Catholic Healthcare West Becomes Dignity Health

11:15 am in Uncategorized by BarbaraCoombsLee

Expansion in Oregon Tests whether it’s a Distinction without a Difference

Medical staff move a patient in an ICU.

Photo: Official U.S. Navy Imagery / Flickr.

As I previously blogged, the Catholic hospital brand is no longer desirable in the marketplace for mergers and acquisitions of healthcare entities.
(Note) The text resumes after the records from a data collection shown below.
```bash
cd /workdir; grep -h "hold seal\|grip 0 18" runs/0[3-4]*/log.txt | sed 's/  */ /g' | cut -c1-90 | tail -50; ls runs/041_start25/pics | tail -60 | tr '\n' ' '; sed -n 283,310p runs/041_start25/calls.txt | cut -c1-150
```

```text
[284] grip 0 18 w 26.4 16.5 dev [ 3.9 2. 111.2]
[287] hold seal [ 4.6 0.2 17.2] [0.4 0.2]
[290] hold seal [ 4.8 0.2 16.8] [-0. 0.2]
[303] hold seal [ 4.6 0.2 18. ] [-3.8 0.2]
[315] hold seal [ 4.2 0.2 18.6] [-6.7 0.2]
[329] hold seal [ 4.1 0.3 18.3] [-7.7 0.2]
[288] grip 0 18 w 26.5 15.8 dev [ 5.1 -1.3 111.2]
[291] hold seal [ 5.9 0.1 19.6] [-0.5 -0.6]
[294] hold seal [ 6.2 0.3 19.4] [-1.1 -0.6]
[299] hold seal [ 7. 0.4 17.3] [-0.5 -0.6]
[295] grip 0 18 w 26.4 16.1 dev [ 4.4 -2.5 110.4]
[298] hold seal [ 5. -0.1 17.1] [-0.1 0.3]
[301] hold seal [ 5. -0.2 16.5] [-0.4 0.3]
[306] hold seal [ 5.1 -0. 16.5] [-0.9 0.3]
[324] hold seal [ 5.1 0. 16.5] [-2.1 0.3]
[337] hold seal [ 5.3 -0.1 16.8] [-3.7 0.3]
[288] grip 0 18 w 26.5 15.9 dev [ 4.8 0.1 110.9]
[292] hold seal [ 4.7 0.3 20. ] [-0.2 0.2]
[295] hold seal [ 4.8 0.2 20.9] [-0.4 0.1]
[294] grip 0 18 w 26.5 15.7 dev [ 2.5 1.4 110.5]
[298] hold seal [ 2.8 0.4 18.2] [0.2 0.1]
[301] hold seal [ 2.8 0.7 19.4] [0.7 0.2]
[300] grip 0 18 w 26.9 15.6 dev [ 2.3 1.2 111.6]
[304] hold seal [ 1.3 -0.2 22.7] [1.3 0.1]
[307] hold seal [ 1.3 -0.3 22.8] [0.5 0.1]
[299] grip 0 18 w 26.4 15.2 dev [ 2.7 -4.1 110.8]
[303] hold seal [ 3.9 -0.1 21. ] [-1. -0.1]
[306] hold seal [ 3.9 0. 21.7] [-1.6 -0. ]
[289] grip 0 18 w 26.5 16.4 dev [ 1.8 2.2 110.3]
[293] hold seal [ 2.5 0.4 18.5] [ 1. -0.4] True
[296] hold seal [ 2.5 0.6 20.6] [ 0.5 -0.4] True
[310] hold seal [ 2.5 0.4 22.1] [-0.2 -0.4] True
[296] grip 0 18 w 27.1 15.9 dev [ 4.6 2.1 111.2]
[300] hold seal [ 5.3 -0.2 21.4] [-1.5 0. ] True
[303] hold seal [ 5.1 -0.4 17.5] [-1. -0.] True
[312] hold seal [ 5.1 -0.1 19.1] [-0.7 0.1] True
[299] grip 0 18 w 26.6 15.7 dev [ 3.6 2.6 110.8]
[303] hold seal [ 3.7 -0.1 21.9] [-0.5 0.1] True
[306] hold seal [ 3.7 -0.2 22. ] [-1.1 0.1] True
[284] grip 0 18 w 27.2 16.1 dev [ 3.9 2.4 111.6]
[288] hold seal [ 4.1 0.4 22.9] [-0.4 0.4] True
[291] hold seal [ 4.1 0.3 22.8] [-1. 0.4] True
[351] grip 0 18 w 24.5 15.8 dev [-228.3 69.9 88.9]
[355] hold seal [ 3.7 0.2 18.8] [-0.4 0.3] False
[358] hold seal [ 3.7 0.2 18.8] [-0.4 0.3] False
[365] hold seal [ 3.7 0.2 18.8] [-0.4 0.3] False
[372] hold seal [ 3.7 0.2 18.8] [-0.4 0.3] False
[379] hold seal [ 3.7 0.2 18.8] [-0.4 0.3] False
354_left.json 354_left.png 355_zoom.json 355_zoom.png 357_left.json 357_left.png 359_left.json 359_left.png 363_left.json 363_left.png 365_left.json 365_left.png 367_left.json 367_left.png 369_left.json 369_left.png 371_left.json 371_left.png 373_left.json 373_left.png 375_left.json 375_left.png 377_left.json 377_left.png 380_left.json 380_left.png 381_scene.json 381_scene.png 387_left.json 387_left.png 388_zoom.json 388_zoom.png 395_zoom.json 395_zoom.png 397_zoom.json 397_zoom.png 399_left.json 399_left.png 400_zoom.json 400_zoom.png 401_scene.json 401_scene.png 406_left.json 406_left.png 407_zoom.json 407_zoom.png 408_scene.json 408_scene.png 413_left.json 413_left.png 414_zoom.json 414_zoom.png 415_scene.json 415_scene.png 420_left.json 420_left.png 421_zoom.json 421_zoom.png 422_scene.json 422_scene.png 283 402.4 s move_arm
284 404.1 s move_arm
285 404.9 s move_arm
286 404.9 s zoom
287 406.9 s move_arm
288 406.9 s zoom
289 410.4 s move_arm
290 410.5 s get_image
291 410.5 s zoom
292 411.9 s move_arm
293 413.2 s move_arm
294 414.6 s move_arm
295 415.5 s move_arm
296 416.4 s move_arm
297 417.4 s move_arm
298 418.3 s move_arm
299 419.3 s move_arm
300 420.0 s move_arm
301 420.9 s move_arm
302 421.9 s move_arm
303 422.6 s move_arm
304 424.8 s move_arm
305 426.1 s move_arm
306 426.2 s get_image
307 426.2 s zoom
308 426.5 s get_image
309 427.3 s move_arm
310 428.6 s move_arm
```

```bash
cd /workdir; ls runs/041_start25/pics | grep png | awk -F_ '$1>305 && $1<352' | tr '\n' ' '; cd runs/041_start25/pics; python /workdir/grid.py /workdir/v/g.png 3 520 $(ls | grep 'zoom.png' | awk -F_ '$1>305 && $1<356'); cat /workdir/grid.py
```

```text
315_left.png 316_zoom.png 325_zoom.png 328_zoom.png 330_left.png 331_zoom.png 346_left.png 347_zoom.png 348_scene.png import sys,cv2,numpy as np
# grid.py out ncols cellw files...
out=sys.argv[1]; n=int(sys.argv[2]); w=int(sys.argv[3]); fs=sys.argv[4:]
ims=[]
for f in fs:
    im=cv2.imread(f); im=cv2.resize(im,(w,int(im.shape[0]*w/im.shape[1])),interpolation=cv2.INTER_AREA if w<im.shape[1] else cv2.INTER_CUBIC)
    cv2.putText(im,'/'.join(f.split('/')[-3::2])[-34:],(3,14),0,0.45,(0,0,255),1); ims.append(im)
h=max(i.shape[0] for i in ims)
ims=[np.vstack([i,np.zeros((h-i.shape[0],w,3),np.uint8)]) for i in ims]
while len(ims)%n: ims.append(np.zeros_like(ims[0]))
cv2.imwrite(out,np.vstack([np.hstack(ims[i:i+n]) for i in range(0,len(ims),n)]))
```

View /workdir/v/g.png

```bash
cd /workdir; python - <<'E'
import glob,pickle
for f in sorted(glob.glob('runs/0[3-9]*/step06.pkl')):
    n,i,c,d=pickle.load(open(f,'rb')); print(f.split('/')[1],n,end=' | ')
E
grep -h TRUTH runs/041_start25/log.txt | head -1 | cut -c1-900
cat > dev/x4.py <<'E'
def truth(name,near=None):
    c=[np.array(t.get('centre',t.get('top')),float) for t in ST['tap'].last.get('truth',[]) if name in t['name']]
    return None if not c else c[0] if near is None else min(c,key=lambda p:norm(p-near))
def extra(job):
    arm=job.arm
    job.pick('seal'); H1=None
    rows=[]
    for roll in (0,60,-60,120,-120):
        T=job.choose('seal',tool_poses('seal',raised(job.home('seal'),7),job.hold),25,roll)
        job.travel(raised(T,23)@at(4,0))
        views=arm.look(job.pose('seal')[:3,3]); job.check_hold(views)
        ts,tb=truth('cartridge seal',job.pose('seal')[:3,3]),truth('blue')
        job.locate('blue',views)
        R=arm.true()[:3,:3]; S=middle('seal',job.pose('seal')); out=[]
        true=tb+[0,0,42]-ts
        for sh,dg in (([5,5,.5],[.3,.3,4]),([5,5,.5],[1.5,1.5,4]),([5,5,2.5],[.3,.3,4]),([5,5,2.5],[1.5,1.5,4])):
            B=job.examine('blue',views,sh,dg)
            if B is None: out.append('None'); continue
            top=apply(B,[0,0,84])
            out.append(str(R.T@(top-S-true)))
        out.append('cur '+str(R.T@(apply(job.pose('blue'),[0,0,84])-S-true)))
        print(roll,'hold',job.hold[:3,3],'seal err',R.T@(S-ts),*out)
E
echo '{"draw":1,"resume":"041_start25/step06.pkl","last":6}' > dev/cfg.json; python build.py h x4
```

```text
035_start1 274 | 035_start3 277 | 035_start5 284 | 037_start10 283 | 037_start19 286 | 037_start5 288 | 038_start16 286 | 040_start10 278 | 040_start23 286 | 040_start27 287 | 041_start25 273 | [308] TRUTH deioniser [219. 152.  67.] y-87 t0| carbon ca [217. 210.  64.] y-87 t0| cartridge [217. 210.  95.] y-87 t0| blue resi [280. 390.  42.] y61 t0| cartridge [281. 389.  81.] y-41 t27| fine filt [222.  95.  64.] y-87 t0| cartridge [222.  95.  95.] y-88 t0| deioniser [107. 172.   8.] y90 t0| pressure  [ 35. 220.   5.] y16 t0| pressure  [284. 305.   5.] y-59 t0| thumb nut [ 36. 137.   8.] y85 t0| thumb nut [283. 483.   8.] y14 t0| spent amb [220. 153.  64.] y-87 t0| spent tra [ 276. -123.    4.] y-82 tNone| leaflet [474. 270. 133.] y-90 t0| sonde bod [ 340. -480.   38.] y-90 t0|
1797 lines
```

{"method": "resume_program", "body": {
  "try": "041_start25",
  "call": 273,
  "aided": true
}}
This realization led Catholic Healthcare West, the nation’s fifth largest healthcare conglomerate, to give up its status as a ministry of the Catholic Church. In doing so the corporation exempted itself from obedience to the Ethical and Religious Directives for Catholic Healthcare (ERDs) and released its secular hospitals from control by their local bishops. Local bishops and the ERDs still define permitted services in its 25 Catholic hospitals.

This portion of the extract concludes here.